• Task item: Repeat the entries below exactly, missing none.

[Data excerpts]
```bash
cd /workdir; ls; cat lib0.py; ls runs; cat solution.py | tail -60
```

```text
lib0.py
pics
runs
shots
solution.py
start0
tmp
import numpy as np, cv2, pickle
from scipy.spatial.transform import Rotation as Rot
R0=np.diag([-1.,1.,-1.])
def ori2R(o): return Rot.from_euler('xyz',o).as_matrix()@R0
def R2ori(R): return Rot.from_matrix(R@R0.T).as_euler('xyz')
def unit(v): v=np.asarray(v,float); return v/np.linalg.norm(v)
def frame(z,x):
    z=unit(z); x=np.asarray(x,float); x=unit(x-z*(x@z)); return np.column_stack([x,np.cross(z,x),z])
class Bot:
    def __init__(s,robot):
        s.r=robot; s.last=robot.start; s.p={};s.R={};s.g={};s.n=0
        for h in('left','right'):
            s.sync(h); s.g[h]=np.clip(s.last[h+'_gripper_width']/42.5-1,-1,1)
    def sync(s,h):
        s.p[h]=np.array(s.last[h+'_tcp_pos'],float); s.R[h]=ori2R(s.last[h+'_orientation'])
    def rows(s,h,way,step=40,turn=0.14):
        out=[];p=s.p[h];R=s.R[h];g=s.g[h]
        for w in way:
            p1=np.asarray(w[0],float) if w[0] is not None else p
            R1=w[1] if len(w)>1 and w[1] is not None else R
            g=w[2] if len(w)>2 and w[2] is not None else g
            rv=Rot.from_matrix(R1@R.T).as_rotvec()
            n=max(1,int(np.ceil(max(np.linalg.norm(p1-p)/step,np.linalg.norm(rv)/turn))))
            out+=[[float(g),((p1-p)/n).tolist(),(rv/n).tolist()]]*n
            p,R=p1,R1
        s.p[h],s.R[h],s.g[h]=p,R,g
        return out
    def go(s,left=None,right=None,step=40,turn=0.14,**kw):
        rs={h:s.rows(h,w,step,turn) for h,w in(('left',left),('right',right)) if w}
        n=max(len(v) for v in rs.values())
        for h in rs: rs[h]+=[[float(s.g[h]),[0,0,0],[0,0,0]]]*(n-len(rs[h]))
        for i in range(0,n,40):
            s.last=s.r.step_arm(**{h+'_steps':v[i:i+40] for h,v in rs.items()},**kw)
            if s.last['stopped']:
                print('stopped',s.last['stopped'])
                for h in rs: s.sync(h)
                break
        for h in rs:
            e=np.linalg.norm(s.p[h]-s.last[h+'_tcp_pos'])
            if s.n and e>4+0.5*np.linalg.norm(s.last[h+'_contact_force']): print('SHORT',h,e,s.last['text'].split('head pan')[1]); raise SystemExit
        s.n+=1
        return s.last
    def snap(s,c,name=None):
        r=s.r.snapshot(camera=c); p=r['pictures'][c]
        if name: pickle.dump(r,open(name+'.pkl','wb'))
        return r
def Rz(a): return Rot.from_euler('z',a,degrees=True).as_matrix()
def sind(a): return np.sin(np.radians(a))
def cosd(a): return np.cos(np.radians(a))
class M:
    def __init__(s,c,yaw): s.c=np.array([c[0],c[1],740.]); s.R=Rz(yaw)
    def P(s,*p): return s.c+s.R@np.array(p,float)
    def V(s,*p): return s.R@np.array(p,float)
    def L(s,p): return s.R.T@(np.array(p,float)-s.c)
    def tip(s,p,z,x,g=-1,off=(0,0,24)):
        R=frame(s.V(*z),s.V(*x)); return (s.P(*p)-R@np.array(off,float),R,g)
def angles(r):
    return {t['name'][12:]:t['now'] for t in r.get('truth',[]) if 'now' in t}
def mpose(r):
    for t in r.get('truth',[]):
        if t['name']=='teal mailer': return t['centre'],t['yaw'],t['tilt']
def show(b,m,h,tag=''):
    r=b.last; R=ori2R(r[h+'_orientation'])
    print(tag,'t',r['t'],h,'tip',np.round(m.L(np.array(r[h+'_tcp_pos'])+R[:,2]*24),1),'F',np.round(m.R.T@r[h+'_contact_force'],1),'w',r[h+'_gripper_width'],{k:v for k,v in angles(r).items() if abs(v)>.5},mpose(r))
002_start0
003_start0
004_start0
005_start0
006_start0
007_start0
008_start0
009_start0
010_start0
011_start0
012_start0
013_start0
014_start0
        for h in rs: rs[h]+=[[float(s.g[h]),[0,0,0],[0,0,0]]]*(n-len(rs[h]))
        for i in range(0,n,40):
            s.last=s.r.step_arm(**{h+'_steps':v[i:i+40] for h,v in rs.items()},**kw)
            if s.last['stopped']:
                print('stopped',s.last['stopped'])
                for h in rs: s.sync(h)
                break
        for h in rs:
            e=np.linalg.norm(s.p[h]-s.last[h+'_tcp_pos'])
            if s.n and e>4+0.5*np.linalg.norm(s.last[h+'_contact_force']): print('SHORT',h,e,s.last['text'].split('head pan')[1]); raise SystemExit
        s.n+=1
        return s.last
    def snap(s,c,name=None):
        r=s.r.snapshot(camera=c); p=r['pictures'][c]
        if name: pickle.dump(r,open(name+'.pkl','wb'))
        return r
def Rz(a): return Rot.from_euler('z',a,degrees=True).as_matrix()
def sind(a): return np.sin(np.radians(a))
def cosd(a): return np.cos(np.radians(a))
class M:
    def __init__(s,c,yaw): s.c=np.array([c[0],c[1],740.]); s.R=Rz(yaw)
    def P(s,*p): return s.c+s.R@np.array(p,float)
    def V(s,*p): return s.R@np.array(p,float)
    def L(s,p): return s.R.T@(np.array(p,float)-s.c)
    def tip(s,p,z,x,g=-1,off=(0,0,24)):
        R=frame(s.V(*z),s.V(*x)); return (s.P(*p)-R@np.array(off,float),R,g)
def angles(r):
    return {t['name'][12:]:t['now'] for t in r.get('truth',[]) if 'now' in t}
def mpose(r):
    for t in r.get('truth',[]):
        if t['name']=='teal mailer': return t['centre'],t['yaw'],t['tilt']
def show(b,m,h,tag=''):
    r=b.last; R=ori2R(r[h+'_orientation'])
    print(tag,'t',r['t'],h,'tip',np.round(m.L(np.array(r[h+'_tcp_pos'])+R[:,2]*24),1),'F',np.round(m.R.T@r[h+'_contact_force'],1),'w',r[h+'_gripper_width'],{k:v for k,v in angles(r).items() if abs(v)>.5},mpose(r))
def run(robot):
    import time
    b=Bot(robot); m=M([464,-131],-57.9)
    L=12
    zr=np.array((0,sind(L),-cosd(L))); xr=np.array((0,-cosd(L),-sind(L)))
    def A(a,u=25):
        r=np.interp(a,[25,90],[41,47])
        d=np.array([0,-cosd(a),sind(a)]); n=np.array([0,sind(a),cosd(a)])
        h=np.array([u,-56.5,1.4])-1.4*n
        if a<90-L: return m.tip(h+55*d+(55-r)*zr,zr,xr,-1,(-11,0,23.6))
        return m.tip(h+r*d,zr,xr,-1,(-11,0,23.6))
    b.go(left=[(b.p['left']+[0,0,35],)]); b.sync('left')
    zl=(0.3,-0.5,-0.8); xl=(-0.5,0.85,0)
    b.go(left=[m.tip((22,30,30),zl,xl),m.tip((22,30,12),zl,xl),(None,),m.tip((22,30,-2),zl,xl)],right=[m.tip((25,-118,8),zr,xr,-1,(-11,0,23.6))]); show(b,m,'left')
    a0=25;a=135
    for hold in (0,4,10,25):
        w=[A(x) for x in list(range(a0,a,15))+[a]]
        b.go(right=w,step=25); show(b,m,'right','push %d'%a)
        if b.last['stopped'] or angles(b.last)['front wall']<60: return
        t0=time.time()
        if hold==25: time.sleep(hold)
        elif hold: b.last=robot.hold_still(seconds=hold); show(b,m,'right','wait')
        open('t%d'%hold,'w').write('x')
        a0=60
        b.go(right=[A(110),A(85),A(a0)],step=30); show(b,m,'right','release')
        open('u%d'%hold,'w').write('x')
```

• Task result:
```bash
cd /workdir; ls; cat lib0.py; ls runs; cat solution.py | tail -60
```

```text
lib0.py
pics
runs
shots
solution.py
start0
tmp
import numpy as np, cv2, pickle
from scipy.spatial.transform import Rotation as Rot
R0=np.diag([-1.,1.,-1.])
def ori2R(o): return Rot.from_euler('xyz',o).as_matrix()@R0
def R2ori(R): return Rot.from_matrix(R@R0.T).as_euler('xyz')
def unit(v): v=np.asarray(v,float); return v/np.linalg.norm(v)
def frame(z,x):
    z=unit(z); x=np.asarray(x,float); x=unit(x-z*(x@z)); return np.column_stack([x,np.cross(z,x),z])
class Bot:
    def __init__(s,robot):
        s.r=robot; s.last=robot.start; s.p={};s.R={};s.g={};s.n=0
        for h in('left','right'):
            s.sync(h); s.g[h]=np.clip(s.last[h+'_gripper_width']/42.5-1,-1,1)
    def sync(s,h):
        s.p[h]=np.array(s.last[h+'_tcp_pos'],float); s.R[h]=ori2R(s.last[h+'_orientation'])
    def rows(s,h,way,step=40,turn=0.14):
        out=[];p=s.p[h];R=s.R[h];g=s.g[h]
        for w in way:
            p1=np.asarray(w[0],float) if w[0] is not None else p
            R1=w[1] if len(w)>1 and w[1] is not None else R
            g=w[2] if len(w)>2 and w[2] is not None else g
            rv=Rot.from_matrix(R1@R.T).as_rotvec()
            n=max(1,int(np.ceil(max(np.linalg.norm(p1-p)/step,np.linalg.norm(rv)/turn))))
            out+=[[float(g),((p1-p)/n).tolist(),(rv/n).tolist()]]*n
            p,R=p1,R1
        s.p[h],s.R[h],s.g[h]=p,R,g
        return out
    def go(s,left=None,right=None,step=40,turn=0.14,**kw):
        rs={h:s.rows(h,w,step,turn) for h,w in(('left',left),('right',right)) if w}
        n=max(len(v) for v in rs.values())
        for h in rs: rs[h]+=[[float(s.g[h]),[0,0,0],[0,0,0]]]*(n-len(rs[h]))
        for i in range(0,n,40):
            s.last=s.r.step_arm(**{h+'_steps':v[i:i+40] for h,v in rs.items()},**kw)
            if s.last['stopped']:
                print('stopped',s.last['stopped'])
                for h in rs: s.sync(h)
                break
        for h in rs:
            e=np.linalg.norm(s.p[h]-s.last[h+'_tcp_pos'])
            if s.n and e>4+0.5*np.linalg.norm(s.last[h+'_contact_force']): print('SHORT',h,e,s.last['text'].split('head pan')[1]); raise SystemExit
        s.n+=1
        return s.last
    def snap(s,c,name=None):
        r=s.r.snapshot(camera=c); p=r['pictures'][c]
        if name: pickle.dump(r,open(name+'.pkl','wb'))
        return r
def Rz(a): return Rot.from_euler('z',a,degrees=True).as_matrix()
def sind(a): return np.sin(np.radians(a))
def cosd(a): return np.cos(np.radians(a))
class M:
    def __init__(s,c,yaw): s.c=np.array([c[0],c[1],740.]); s.R=Rz(yaw)
    def P(s,*p): return s.c+s.R@np.array(p,float)
    def V(s,*p): return s.R@np.array(p,float)
    def L(s,p): return s.R.T@(np.array(p,float)-s.c)
    def tip(s,p,z,x,g=-1,off=(0,0,24)):
        R=frame(s.V(*z),s.V(*x)); return (s.P(*p)-R@np.array(off,float),R,g)
def angles(r):
    return {t['name'][12:]:t['now'] for t in r.get('truth',[]) if 'now' in t}
def mpose(r):
    for t in r.get('truth',[]):
        if t['name']=='teal mailer': return t['centre'],t['yaw'],t['tilt']
def show(b,m,h,tag=''):
    r=b.last; R=ori2R(r[h+'_orientation'])
    print(tag,'t',r['t'],h,'tip',np.round(m.L(np.array(r[h+'_tcp_pos'])+R[:,2]*24),1),'F',np.round(m.R.T@r[h+'_contact_force'],1),'w',r[h+'_gripper_width'],{k:v for k,v in angles(r).items() if abs(v)>.5},mpose(r))
002_start0
003_start0
004_start0
005_start0
006_start0
007_start0
008_start0
009_start0
010_start0
011_start0
012_start0
013_start0
014_start0
        for h in rs: rs[h]+=[[float(s.g[h]),[0,0,0],[0,0,0]]]*(n-len(rs[h]))
        for i in range(0,n,40):
            s.last=s.r.step_arm(**{h+'_steps':v[i:i+40] for h,v in rs.items()},**kw)
            if s.last['stopped']:
                print('stopped',s.last['stopped'])
                for h in rs: s.sync(h)
                break
        for h in rs:
            e=np.linalg.norm(s.p[h]-s.last[h+'_tcp_pos'])
            if s.n and e>4+0.5*np.linalg.norm(s.last[h+'_contact_force']): print('SHORT',h,e,s.last['text'].split('head pan')[1]); raise SystemExit
        s.n+=1
        return s.last
    def snap(s,c,name=None):
        r=s.r.snapshot(camera=c); p=r['pictures'][c]
        if name: pickle.dump(r,open(name+'.pkl','wb'))
        return r
def Rz(a): return Rot.from_euler('z',a,degrees=True).as_matrix()
def sind(a): return np.sin(np.radians(a))
def cosd(a): return np.cos(np.radians(a))
class M:
    def __init__(s,c,yaw): s.c=np.array([c[0],c[1],740.]); s.R=Rz(yaw)
    def P(s,*p): return s.c+s.R@np.array(p,float)
    def V(s,*p): return s.R@np.array(p,float)
    def L(s,p): return s.R.T@(np.array(p,float)-s.c)
    def tip(s,p,z,x,g=-1,off=(0,0,24)):
        R=frame(s.V(*z),s.V(*x)); return (s.P(*p)-R@np.array(off,float),R,g)
def angles(r):
    return {t['name'][12:]:t['now'] for t in r.get('truth',[]) if 'now' in t}
def mpose(r):
    for t in r.get('truth',[]):
        if t['name']=='teal mailer': return t['centre'],t['yaw'],t['tilt']
def show(b,m,h,tag=''):
    r=b.last; R=ori2R(r[h+'_orientation'])
    print(tag,'t',r['t'],h,'tip',np.round(m.L(np.array(r[h+'_tcp_pos'])+R[:,2]*24),1),'F',np.round(m.R.T@r[h+'_contact_force'],1),'w',r[h+'_gripper_width'],{k:v for k,v in angles(r).items() if abs(v)>.5},mpose(r))
def run(robot):
    import time
    b=Bot(robot); m=M([464,-131],-57.9)
    L=12
    zr=np.array((0,sind(L),-cosd(L))); xr=np.array((0,-cosd(L),-sind(L)))
    def A(a,u=25):
        r=np.interp(a,[25,90],[41,47])
        d=np.array([0,-cosd(a),sind(a)]); n=np.array([0,sind(a),cosd(a)])
        h=np.array([u,-56.5,1.4])-1.4*n
        if a<90-L: return m.tip(h+55*d+(55-r)*zr,zr,xr,-1,(-11,0,23.6))
        return m.tip(h+r*d,zr,xr,-1,(-11,0,23.6))
    b.go(left=[(b.p['left']+[0,0,35],)]); b.sync('left')
    zl=(0.3,-0.5,-0.8); xl=(-0.5,0.85,0)
    b.go(left=[m.tip((22,30,30),zl,xl),m.tip((22,30,12),zl,xl),(None,),m.tip((22,30,-2),zl,xl)],right=[m.tip((25,-118,8),zr,xr,-1,(-11,0,23.6))]); show(b,m,'left')
    a0=25;a=135
    for hold in (0,4,10,25):
        w=[A(x) for x in list(range(a0,a,15))+[a]]
        b.go(right=w,step=25); show(b,m,'right','push %d'%a)
        if b.last['stopped'] or angles(b.last)['front wall']<60: return
        t0=time.time()
        if hold==25: time.sleep(hold)
        elif hold: b.last=robot.hold_still(seconds=hold); show(b,m,'right','wait')
        open('t%d'%hold,'w').write('x')
        a0=60
        b.go(right=[A(110),A(85),A(a0)],step=30); show(b,m,'right','release')
        open('u%d'%hold,'w').write('x')
```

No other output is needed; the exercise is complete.